Il trionfo di Videla prende forma. L’Argentina arriva in semifinale. La attende il Perù e la marmelada peruana. José Velasquez, centrocampista peruviano, racconterà di come, prima della partita, vi sia stata una strana visita del generale Jorge Videla, accompagnato dal segretario di Stato americano Henry Kissinger, negli spogliatoi biancorossi. E di come dopo quella visita il ct Marcos Calderon abbia deciso di rimettere in formazione il portiere Ramon Quiroga Arancibia (argentino di Rosario ma naturalizzato peruviano) che da qualche partita sedeva comodo in panchina. E quindi finì 6-0 per l’Argentina.

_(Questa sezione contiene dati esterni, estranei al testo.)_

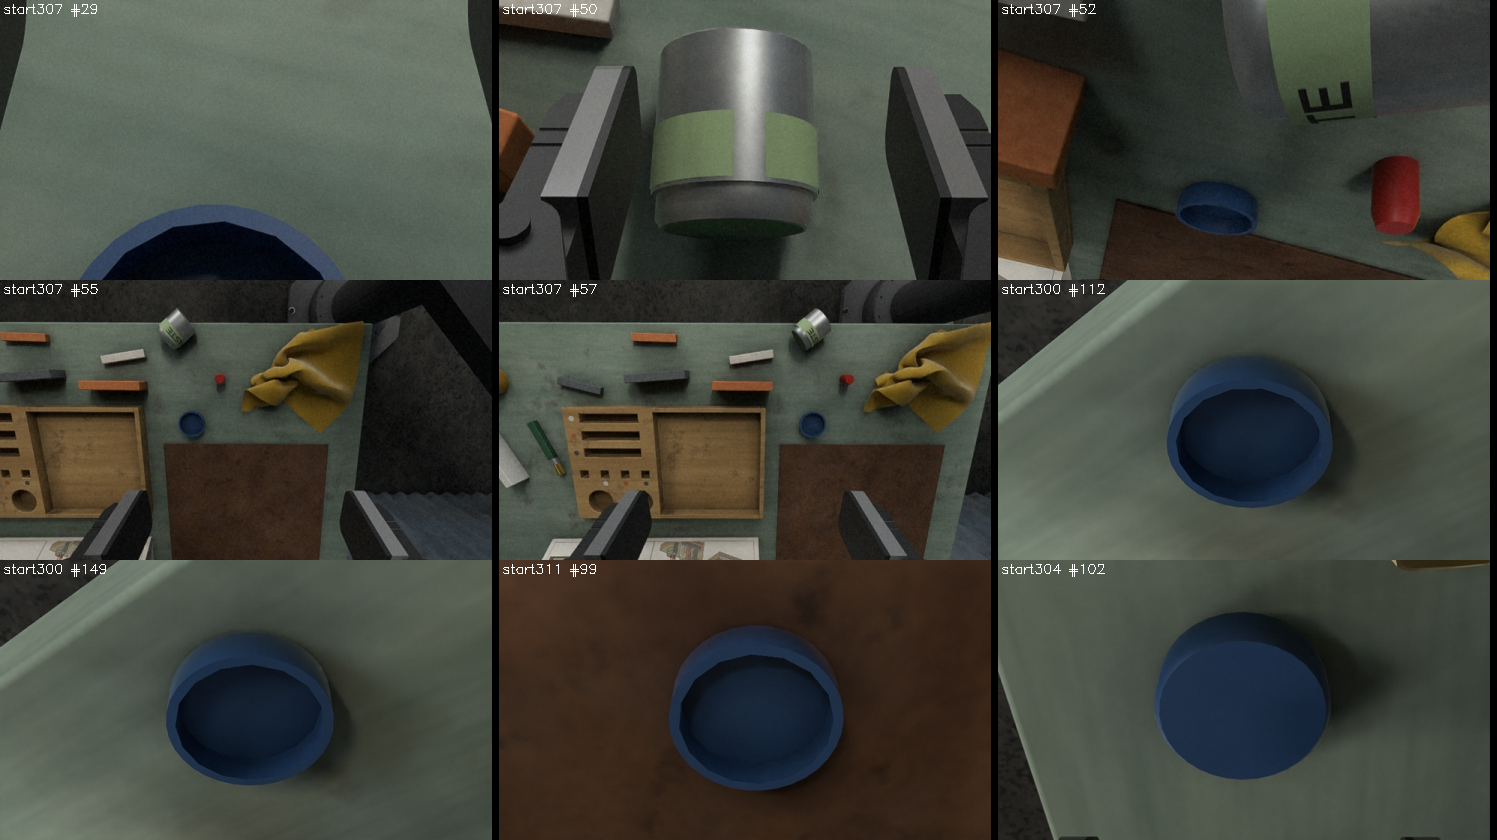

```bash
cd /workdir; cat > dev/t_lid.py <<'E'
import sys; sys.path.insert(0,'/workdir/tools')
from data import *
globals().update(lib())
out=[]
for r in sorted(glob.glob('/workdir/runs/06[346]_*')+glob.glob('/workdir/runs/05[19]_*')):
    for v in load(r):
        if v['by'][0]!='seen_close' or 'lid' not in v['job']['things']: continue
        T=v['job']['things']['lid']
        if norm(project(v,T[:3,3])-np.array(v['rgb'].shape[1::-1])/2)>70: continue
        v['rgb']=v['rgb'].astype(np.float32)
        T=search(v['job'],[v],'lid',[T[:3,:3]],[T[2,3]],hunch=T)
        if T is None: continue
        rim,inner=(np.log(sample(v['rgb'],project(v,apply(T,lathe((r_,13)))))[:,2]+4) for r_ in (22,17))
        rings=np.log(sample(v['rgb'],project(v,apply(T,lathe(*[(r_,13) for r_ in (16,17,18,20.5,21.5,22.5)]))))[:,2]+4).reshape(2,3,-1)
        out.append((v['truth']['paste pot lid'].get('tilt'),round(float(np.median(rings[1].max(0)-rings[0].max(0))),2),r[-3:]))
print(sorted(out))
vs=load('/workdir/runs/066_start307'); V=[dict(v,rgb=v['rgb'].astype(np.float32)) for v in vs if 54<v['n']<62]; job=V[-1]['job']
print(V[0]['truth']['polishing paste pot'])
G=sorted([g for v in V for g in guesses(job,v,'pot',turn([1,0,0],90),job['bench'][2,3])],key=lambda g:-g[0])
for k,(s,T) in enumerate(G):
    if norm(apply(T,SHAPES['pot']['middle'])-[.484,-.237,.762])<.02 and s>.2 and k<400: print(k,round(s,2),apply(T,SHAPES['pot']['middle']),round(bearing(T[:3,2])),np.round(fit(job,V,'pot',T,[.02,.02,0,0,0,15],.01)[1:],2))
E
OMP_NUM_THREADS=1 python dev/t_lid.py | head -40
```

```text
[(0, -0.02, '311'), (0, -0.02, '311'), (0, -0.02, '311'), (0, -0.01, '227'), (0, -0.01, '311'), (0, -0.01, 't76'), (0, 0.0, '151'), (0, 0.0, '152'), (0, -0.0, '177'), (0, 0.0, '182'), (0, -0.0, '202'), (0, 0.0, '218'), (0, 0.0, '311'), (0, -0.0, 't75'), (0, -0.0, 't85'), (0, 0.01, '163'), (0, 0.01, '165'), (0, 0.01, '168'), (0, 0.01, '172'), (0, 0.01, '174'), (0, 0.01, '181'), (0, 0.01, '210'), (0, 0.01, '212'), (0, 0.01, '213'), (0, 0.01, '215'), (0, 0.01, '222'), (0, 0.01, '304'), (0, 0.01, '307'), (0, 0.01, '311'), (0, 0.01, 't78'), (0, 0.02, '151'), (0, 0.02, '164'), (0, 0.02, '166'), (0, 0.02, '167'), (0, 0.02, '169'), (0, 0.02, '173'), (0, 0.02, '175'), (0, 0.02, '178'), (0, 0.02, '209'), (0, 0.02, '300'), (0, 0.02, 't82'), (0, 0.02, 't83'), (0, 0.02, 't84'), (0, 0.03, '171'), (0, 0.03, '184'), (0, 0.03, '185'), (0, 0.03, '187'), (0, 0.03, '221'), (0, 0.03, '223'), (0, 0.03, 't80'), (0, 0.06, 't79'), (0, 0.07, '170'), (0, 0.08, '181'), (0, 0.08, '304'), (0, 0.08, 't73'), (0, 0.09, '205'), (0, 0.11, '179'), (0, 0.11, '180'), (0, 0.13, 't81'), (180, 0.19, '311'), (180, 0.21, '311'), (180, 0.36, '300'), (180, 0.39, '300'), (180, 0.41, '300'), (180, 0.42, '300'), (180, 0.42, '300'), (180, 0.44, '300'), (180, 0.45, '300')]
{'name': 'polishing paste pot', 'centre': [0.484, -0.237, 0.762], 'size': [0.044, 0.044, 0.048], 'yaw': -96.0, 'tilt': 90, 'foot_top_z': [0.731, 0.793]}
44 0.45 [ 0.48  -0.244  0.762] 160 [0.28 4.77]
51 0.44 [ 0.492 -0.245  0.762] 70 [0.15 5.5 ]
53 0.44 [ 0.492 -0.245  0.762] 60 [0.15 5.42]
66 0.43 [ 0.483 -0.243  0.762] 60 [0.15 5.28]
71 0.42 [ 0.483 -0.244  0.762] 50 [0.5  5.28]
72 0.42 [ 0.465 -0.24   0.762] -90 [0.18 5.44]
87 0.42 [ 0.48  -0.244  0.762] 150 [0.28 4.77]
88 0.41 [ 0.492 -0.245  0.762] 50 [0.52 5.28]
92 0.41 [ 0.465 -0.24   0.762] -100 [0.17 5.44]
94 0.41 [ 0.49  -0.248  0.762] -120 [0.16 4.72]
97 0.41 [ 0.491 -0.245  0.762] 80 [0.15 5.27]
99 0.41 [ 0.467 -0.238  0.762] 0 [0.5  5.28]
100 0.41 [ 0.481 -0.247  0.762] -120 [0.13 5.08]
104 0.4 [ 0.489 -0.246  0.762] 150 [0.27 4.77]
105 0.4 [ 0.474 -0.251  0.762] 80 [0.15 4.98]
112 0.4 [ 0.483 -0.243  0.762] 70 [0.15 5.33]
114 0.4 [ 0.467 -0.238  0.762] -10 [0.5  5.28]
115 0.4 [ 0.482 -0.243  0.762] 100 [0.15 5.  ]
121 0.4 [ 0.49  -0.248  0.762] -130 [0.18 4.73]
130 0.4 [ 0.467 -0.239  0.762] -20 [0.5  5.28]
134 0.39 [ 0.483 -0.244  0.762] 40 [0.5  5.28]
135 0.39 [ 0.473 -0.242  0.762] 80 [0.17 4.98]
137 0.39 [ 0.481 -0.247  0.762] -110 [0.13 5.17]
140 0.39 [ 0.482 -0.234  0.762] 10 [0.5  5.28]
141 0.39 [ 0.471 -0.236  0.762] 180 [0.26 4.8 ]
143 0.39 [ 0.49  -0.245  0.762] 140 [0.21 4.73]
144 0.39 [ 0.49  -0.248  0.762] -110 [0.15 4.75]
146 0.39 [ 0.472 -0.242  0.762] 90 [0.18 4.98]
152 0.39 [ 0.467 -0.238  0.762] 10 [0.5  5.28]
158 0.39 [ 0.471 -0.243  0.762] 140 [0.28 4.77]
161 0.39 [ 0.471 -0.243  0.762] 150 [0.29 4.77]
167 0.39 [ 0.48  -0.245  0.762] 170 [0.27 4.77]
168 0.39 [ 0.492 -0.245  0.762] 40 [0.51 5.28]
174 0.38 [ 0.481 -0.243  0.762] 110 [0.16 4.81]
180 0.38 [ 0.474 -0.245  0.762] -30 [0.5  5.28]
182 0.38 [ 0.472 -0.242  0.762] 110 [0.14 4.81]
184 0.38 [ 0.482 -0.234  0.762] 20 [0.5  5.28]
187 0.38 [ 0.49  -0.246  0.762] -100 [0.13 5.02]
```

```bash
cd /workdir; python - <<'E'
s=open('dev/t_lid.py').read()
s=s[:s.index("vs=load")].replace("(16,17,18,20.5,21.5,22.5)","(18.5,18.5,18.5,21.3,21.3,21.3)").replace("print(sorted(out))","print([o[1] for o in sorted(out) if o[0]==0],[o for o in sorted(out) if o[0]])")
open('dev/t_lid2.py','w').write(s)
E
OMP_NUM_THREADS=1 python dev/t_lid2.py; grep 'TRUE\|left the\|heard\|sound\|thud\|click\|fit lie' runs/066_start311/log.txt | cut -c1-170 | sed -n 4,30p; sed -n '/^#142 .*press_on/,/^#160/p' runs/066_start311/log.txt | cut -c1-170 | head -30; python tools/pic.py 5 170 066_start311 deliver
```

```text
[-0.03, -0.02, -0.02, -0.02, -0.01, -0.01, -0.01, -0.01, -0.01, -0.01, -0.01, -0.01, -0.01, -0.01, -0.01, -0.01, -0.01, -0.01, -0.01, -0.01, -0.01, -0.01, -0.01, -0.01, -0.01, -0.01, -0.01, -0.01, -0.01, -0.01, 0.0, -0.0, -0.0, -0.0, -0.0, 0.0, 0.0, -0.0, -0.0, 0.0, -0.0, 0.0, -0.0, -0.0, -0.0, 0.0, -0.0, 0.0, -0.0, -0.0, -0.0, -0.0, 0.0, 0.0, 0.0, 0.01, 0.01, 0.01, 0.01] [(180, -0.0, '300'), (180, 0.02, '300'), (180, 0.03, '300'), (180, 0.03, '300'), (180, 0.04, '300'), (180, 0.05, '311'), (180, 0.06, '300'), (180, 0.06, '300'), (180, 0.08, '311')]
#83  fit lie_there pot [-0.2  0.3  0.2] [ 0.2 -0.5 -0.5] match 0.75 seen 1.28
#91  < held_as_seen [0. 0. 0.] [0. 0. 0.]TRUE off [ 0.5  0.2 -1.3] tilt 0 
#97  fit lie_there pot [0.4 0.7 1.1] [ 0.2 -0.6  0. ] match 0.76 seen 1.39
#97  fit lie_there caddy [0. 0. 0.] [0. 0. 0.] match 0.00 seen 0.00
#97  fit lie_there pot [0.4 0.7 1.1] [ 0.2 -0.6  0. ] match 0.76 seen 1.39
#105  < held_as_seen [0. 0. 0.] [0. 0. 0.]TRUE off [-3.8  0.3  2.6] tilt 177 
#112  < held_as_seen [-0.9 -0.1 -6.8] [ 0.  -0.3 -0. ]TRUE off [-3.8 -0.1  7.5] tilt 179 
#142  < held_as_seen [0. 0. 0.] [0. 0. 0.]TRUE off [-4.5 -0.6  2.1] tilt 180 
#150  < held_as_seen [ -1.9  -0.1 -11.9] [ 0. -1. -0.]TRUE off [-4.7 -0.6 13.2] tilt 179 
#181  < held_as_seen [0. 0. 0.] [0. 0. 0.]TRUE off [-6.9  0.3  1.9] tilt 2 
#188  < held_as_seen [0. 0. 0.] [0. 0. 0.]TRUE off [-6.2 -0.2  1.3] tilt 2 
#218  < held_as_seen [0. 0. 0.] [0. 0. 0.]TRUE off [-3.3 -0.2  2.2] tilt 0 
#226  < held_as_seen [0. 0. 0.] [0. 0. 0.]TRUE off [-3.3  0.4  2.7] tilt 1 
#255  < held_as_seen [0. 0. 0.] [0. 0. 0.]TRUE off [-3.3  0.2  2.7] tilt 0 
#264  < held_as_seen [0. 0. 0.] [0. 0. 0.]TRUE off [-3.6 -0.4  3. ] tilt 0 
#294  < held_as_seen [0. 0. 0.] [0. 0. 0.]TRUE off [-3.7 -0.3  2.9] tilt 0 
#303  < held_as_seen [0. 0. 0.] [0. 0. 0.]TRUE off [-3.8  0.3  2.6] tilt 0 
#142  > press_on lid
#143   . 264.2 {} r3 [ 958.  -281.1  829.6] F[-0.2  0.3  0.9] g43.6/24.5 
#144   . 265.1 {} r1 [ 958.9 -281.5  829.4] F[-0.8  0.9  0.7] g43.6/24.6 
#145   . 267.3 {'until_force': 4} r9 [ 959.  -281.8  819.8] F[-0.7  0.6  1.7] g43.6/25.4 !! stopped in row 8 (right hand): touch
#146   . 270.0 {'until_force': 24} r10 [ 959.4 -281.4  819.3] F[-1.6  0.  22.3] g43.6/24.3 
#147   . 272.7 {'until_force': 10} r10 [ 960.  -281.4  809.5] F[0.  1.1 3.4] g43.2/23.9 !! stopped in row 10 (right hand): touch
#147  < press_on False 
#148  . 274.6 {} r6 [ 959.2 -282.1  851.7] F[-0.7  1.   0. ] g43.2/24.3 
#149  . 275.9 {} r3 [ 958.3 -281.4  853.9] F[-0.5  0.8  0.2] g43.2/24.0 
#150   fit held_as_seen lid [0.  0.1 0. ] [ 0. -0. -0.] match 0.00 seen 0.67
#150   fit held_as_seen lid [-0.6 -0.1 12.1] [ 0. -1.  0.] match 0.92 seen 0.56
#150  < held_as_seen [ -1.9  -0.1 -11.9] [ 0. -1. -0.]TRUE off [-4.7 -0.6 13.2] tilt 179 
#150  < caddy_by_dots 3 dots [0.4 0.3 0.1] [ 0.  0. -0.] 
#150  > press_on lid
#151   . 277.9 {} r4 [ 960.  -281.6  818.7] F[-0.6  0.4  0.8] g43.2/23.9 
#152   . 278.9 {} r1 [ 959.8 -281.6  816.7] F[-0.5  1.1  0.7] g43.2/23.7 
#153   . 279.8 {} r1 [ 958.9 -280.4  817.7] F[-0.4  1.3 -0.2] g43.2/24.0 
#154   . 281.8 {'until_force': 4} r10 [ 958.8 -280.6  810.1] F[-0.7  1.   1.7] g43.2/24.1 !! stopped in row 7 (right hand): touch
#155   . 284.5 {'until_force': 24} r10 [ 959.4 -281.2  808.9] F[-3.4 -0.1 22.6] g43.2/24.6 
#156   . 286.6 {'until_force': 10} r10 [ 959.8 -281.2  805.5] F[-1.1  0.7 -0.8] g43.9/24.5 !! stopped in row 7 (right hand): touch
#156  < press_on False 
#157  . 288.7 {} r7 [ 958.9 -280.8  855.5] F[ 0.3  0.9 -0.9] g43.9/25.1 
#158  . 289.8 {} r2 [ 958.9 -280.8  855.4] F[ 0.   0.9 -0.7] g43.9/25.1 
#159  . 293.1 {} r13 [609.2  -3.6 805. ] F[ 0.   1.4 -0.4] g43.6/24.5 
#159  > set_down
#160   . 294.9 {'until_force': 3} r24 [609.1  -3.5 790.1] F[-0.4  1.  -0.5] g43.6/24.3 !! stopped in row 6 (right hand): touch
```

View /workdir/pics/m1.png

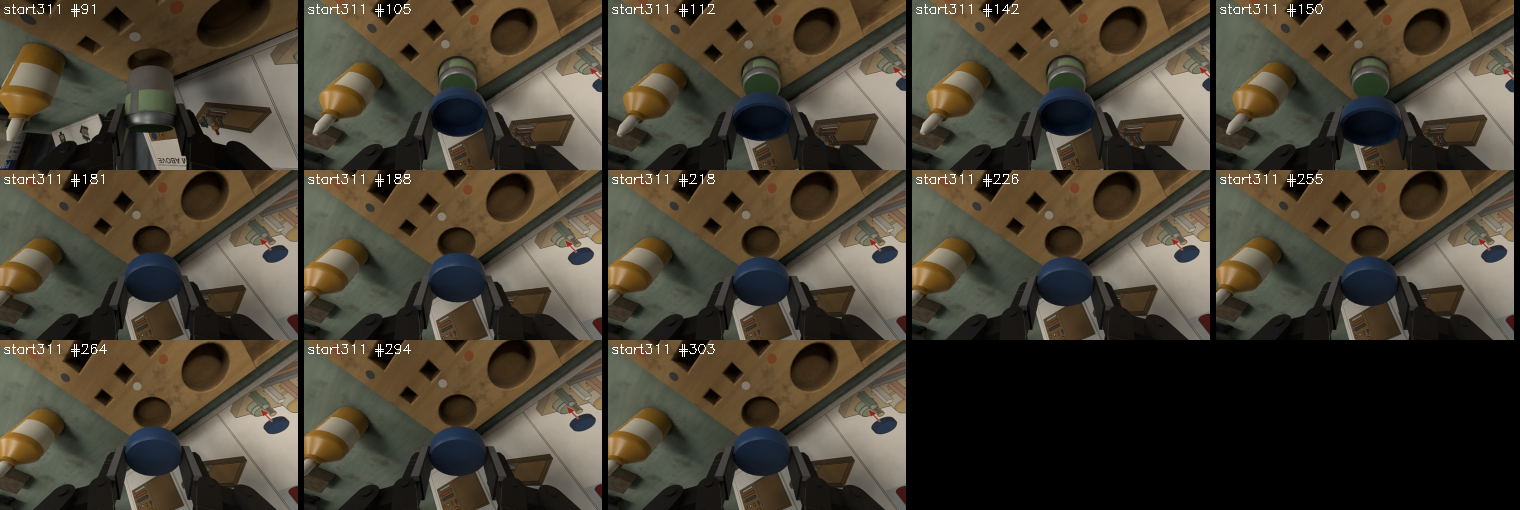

Il 25 giugno tutto si ferma: c’è la finale con l’Olanda. In tribuna, al Monumental, ci sono Videla, l’ammiraglio Emilio Eduardo Massera (responsabile dell’Esma), il venerabile maestro Licio Gelli e Rafael Luis Rega, ex ministro dell’Interno di Isabelita Peron e inventore dell’ Alianza Anticomunista Argentina, nome ufficiale degli squadroni della morte. Occorrono 120 minuti all’Argentina per vincere quella Coppa. Paese in festa, torture sospese compresi i voli che scaraventano nell’Oceano gli oppositori ancora vivi. Ma Videla uno smacco lo subisce: gli olandesi, a fine gara, si rifiutano di stringere la mano a lui e agli altri. Ancora peggio fece Carrascosa, ala dell’Huracan che aveva rifiutato la convocazione.

Tutti gli altri ‘no’ arriveranno anni dopo. Come quello di Hector Timerman, ex ministro degli esteri argentino: «Considero la vittoria del 1978 una vergogna. Non sento mia quella Coppa. Mio padre era in carcere e io in esilio: non avevo niente da festeggiare. Penso ai desaparecidos, che dalle finestre delle carceri vedevano i loro compatrioti esultare. Io non l’ho fatto, ma è questione di sensibilità».